Toda llamada divina exige una conversión profunda. Por ello, cuando Jesús se le reveló a San Pablo como el Mesías, el Ungido, el Cristo glorificado, no tuvo más remedio ¡fue siempre tan coherente con la verdad!, que cambiar radicalmente de manera de pensar. Su fervor fariseo le ayudó. No fue San Pablo jamás merecedor de los reproches que el Señor hizo a los hipócritas fariseos con los que se encontró a su paso por la tierra. Hay que ser muy humilde para ser veraz, de ahí que si antes Saulo consideraba que el camino para llegar a Dios era la Ley, ahora se convence de que la Ley no sirve, puesto que Jesús, el Hijo de Dios, había sido condenado según esa Ley. Y Aquél que fue hecho maldito para la Ley la ha abolido mediante una nueva Ley: la del Amor. En su encuentro con Cristo en el camino de Damasco, San Pablo adquiere una nueva visión de los planes de Dios que configurará su pensamiento y su conducta a partir de entonces.
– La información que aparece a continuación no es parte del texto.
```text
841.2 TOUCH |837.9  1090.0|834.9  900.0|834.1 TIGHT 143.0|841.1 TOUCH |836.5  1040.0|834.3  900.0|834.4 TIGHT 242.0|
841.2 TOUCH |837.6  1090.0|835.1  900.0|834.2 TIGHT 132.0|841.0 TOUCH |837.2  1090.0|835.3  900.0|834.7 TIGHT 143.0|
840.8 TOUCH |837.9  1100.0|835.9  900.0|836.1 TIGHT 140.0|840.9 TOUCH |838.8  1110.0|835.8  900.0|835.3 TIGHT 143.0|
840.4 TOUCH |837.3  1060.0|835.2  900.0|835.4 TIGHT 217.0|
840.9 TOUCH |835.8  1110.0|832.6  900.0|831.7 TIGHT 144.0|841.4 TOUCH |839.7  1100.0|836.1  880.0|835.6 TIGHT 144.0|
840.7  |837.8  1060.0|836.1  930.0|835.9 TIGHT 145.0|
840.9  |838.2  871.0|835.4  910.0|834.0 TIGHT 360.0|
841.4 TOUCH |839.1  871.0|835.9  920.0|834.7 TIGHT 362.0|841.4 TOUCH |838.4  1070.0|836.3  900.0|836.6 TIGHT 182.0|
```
Benedicto XVI explica y aplica la actitud de Pablo a nuestra vida: Por tanto, la vida de Pablo, como la nuestra, recibe una nueva orientación: no consiste en mirar hacia uno mismo, al propio estatus o a las propias obras, sino hacia Cristo: La vida, que vivo al presente en la carne, la vivo en la fe del Hijo de Dios, que me amó y se entregó a sí mismo por mí. Así pues, san Pablo ya no vive para sí mismo, para su propia justicia. Vive de Cristo y con Cristo: dándose a sí mismo; ya no buscándose y construyéndose a sí mismo. Esta es la nueva justicia, la nueva orientación que nos da el Señor, que nos da la fe. Ante la cruz de Cristo, expresión máxima de su entrega, ya nadie puede gloriarse de sí mismo, de su propia justicia, conseguida por sí mismo y para sí mismo. En otro pasaje, san Pablo, haciéndose eco del profeta Jeremías, aclara su pensamiento: El que se gloríe, gloríese en el Señor; o también: En cuanto a mí ¡Dios me libre de gloriarme si no es en la cruz de nuestro Señor Jesucristo, por la cual el mundo es para mí un crucificado y yo un crucificado para el mundo!.
Bien lejos está la conciencia de la llamada y de la decisión irrevocable de corresponder plenamente a ella, la falsa idea de no encontrar dificultades exteriores ni interiores para llevarla a cabo. El Apóstol siguió experimentando en su ser las limitaciones personales y el peso del pecado con el que tuvo que luchar siempre. Con humildad y aceptando la negativa divina de antemano, puesto que los caminos de Dios para hacernos santos son inescrutables, escuchamos el lamento que se escapa de su alma: Porque sé que en mí, es decir, en mi carne, no habita el bien; pues querer el bien está a mi alcance, pero ponerlo por obra no. Porque no hago el bien que quiero, sino el mal que no quiero. Y si yo hago lo que no quiero, no soy yo quien lo realiza, sino el pecado que habita en mí. Así pues, al querer yo hacer el bien encuentro esta ley: que el mal está en mí; pues me complazco en la ley de Dios según el hombre interior, pero veo otra ley en mis miembros que lucha contra la ley de mi espíritu y me esclaviza bajo la ley del pecado que está en mis miembros. ¡Infeliz de mí! ¿Quién me librará de este cuerpo de muerte...?.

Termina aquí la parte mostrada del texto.